Learn Vimscript the Hard Way

Basic Syntax Highlighting

Now that we've gotten the boilerplate out of the way it's time to start writing some useful code for our Potion plugin. We'll start with some simple syntax highlighting.

Create a syntax/potion.vim file in your plugin's repo. Put the following code into the file:

if exists("b:current_syntax")
    finish
endif

echom "Our syntax highlighting code will go here."

let b:current_syntax = "potion"

Close Vim, and then open your factorial.pn file. You may or may not see the message, depending on whether you have any other plugins that perform commands after this one gets run. If you run :messages you'll definitely see that the file was indeed loaded.

Note: Whenever I tell you to open the Potion file I want you to do it in a new Vim window/instance instead of in a split/tab. Opening a new Vim window causes Vim to reload all your bundled files for that window, whereas using a split does not.

The lines at the beginning and end of the file are a convention that prevents it from being loaded if syntax highlighting has already been enabled for this buffer.

Highlighting Keywords

For the rest of this chapter we'll ignore the if and let boilerplate at the beginning and end of the file. Don't remove those lines, just forget about them.

Replace the placeholder echom in the file with the following code:

syntax keyword potionKeyword to times
highlight link potionKeyword Keyword

Close the factorial.pn file and reopen it. The to and times words will be highlighted as keywords in your color scheme!

These two lines show the basic structure of simple syntax highlighting in Vim. To highlight a piece of syntax:

  • You first define a "chunk" of syntax using syntax keyword or a related command (which we'll talk about later).
  • You then link "chunks" to highlighting groups. A highlighting group is something you define in a color scheme, for example "function names should be blue".

This lets plugin authors define the "chunks" of syntax in ways that make sense to them, and then link them to common highlighting groups. It also lets color scheme creators define colors for a common set of programming constructs so they don't need to know about individual languages.

Potion has a bunch of other keywords that we haven't used in our toy program, so let's edit our syntax file to highlight those too:

syntax keyword potionKeyword loop times to while
syntax keyword potionKeyword if elsif else
syntax keyword potionKeyword class return

highlight link potionKeyword Keyword

First of all: the last line hasn't changed. We're still telling Vim that anything in the potionKeyword syntax group should be highlighted as a Keyword.

We've now got three lines, each starting with syntax keyword potionKeyword.
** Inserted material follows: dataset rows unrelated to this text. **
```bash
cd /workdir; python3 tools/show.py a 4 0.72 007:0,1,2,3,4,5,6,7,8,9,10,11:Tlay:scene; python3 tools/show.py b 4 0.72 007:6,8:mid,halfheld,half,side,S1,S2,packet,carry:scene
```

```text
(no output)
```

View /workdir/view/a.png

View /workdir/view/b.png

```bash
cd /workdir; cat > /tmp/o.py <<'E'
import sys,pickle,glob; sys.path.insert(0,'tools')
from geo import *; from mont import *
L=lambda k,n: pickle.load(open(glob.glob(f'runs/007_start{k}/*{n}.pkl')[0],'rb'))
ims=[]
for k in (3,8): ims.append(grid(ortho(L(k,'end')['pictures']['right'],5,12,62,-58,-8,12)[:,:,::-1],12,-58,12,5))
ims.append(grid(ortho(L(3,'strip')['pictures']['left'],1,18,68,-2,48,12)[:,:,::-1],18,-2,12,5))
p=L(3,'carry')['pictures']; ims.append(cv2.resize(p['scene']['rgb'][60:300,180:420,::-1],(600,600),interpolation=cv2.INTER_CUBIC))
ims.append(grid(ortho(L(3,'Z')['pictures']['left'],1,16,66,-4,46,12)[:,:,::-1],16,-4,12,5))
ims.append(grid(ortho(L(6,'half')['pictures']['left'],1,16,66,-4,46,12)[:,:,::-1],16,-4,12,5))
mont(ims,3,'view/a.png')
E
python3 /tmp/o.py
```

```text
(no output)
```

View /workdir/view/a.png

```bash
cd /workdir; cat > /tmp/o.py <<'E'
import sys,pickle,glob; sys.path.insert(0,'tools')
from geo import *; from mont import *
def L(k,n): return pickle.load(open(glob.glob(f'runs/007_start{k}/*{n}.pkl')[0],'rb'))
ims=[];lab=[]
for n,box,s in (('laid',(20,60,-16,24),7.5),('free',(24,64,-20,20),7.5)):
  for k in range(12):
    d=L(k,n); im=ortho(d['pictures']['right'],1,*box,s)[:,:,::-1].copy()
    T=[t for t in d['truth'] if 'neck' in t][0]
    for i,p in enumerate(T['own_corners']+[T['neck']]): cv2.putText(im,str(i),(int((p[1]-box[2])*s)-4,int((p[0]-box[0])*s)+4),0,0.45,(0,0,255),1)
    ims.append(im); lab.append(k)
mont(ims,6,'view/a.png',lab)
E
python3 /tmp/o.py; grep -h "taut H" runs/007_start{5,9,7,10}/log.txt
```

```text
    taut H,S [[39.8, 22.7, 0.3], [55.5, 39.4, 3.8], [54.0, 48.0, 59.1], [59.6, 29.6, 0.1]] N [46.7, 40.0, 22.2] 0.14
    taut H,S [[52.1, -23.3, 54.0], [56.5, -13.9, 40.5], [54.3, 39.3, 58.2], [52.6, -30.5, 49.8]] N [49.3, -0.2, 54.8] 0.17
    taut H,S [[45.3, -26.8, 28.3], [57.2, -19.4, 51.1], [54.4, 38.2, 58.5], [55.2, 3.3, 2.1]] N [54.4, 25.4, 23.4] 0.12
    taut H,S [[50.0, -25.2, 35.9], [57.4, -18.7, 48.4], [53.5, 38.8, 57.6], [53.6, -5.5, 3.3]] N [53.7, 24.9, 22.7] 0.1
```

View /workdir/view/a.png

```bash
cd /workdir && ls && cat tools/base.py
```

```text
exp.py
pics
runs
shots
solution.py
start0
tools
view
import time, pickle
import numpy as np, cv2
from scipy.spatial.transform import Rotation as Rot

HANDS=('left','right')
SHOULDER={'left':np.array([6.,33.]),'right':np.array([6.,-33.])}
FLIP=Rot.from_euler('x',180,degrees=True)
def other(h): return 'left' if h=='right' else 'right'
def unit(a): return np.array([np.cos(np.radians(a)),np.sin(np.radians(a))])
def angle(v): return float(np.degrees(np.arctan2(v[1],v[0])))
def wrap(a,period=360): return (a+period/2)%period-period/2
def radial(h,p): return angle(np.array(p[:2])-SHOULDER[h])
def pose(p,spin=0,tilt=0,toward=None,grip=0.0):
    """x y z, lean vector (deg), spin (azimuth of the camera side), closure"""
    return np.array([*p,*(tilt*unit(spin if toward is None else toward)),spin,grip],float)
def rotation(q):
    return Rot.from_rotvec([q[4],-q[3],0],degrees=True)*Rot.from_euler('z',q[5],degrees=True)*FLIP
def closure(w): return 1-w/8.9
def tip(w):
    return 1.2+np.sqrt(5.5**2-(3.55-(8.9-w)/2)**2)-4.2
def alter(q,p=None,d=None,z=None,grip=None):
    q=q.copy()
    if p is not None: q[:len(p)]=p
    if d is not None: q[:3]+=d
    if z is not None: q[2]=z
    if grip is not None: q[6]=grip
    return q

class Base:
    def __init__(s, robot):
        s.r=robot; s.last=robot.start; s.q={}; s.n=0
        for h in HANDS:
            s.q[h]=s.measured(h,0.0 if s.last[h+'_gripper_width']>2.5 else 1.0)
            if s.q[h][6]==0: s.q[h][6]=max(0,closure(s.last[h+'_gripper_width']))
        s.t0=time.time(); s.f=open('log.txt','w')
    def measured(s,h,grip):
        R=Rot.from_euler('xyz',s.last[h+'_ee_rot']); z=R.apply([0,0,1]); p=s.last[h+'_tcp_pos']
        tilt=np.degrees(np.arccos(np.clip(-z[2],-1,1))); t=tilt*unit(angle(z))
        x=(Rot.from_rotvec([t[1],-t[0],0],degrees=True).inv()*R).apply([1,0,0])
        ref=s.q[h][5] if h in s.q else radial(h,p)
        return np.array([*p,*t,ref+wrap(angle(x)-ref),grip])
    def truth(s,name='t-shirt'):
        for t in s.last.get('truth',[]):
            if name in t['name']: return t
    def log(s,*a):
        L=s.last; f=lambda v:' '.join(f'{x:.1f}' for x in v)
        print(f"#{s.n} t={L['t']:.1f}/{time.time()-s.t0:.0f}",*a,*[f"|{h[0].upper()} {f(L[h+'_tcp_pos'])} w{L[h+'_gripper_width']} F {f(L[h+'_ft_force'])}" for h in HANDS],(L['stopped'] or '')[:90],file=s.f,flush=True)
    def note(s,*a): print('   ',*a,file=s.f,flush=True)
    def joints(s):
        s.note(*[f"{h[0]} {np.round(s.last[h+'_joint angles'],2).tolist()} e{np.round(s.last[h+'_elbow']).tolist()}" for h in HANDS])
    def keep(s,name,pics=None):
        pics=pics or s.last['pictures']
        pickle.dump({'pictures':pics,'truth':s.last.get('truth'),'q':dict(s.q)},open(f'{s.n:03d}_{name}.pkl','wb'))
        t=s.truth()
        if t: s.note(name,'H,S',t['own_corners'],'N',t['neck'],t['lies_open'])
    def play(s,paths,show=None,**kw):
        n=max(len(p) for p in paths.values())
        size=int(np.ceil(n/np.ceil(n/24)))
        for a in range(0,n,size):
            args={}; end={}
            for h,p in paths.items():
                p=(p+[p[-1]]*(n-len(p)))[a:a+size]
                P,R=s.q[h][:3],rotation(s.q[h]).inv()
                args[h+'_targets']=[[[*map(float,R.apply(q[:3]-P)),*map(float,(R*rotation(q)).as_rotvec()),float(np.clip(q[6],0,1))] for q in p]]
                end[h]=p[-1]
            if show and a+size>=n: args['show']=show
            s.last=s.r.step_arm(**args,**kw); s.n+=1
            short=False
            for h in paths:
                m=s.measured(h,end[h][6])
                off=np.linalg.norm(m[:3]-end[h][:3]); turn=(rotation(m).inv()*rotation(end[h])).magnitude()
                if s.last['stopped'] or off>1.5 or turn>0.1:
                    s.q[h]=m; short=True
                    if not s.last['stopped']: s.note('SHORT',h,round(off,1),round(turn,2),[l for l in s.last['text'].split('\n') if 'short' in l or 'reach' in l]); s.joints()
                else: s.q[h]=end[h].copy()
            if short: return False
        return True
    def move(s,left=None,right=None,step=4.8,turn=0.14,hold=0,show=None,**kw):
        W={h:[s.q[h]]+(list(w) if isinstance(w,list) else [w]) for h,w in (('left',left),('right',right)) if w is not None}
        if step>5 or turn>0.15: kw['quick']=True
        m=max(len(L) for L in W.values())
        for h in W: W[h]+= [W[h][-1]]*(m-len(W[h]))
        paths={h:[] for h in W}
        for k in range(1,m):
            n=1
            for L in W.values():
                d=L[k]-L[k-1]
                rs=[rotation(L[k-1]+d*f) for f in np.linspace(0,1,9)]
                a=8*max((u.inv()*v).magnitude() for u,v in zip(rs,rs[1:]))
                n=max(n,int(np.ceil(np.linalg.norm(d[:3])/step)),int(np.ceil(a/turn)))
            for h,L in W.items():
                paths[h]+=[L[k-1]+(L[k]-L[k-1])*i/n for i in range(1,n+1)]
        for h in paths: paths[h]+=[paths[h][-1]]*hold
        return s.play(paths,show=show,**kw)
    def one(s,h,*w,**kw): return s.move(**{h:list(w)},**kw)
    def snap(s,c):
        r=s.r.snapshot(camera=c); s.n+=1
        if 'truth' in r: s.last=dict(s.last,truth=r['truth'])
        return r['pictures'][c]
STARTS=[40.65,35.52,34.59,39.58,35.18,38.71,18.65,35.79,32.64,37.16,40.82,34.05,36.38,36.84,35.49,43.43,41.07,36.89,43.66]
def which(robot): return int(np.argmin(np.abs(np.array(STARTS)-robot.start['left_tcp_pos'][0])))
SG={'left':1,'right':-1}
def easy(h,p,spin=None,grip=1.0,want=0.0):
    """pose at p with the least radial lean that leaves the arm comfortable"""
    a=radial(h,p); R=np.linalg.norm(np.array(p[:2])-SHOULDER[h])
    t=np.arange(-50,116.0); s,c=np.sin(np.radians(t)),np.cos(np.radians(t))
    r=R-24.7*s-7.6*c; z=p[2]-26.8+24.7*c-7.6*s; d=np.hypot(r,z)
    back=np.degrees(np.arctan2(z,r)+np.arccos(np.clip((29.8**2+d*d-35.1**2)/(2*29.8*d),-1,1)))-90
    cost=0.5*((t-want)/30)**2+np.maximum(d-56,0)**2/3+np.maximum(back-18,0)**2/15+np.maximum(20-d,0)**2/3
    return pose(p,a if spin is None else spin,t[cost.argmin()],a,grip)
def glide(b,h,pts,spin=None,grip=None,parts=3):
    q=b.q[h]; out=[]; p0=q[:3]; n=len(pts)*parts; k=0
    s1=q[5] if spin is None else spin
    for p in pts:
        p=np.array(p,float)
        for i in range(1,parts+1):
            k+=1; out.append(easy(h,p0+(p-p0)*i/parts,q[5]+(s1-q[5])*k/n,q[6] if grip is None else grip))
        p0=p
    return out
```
This shows that running this command multiple times doesn't reset the syntax group -- it adds to it! This lets you define groups piecemeal.

How you define your groups is up to you:

  • You might just toss everything onto one line and be done with it.
  • You might prefer to break the lines up so they fit within 80 columns to make them easier to read.
  • You could have a separate line for each item in a group, to make diffs looks nicer.
  • You could do what I've done here and group related items together.

Highlighting Functions

Another standard Vim highlighting group is Function. Let's add some of the built-in Potion functions to our highlighting script. Edit the guts of your syntax file so it looks like this:

syntax keyword potionKeyword loop times to while
syntax keyword potionKeyword if elsif else
syntax keyword potionKeyword class return

syntax keyword potionFunction print join string

highlight link potionKeyword Keyword
highlight link potionFunction Function

Close and reopen factorial.pn and you'll see that the built-in potion functions are now highlighted.

This works exactly the same way as keyword highlighting. We've defined a new syntax group and linked it to a different highlighting group.

Exercises

Think about why the if exists and let lines at the beginning and end of the file are useful. If you can't figure it out, don't worry about it. I had to ask Tim Pope to be sure.

Skim over :help syn-keyword. Pay close attention to the part that mentions iskeyword.

Read :help iskeyword.

Read :help group-name to get an idea of some common highlighting groups that color scheme authors frequently use.